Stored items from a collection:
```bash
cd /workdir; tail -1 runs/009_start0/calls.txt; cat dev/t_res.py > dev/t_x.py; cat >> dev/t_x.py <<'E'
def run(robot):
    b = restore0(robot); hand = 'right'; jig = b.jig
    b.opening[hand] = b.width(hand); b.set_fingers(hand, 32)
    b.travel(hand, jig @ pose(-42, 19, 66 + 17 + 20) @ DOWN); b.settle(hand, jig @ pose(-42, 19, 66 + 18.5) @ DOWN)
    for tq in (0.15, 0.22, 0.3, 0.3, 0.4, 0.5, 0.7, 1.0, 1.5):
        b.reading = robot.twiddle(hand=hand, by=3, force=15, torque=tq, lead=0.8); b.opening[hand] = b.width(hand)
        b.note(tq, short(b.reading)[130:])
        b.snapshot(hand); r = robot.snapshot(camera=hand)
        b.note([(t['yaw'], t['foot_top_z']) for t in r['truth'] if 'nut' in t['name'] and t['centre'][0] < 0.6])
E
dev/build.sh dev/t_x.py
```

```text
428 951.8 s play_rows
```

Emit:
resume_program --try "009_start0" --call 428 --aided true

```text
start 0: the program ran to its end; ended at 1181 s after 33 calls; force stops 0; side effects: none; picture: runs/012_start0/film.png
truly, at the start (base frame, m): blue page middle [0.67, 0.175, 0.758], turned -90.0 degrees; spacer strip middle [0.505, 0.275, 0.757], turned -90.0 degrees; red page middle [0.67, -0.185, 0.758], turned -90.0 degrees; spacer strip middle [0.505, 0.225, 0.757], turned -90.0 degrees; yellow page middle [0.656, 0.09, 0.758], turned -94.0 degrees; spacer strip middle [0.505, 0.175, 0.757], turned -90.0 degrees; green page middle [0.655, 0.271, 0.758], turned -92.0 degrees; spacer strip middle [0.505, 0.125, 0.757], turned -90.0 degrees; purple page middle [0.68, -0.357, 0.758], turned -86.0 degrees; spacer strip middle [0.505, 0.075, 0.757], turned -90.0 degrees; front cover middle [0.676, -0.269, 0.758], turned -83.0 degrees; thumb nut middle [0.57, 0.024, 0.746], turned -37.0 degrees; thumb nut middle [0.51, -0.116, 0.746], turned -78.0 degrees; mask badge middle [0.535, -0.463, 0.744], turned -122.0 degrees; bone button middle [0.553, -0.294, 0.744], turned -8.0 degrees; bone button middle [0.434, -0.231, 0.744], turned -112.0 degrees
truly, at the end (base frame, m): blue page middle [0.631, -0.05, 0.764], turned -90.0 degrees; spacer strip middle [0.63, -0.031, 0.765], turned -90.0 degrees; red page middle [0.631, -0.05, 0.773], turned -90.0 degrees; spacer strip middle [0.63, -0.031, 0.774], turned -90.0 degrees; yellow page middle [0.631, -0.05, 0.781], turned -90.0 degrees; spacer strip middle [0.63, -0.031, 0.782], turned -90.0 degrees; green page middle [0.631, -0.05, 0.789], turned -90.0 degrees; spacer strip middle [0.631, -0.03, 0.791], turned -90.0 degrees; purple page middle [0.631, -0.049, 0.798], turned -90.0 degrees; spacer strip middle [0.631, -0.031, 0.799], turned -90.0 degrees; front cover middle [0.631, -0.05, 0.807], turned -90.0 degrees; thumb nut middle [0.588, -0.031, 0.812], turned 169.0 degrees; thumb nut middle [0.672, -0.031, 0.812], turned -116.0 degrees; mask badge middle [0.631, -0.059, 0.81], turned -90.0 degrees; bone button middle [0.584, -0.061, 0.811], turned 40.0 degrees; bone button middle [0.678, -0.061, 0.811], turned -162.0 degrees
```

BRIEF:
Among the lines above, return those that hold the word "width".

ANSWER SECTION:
    b.opening[hand] = b.width(hand); b.set_fingers(hand, 32)
        b.reading = robot.twiddle(hand=hand, by=3, force=15, torque=tq, lead=0.8); b.opening[hand] = b.width(hand)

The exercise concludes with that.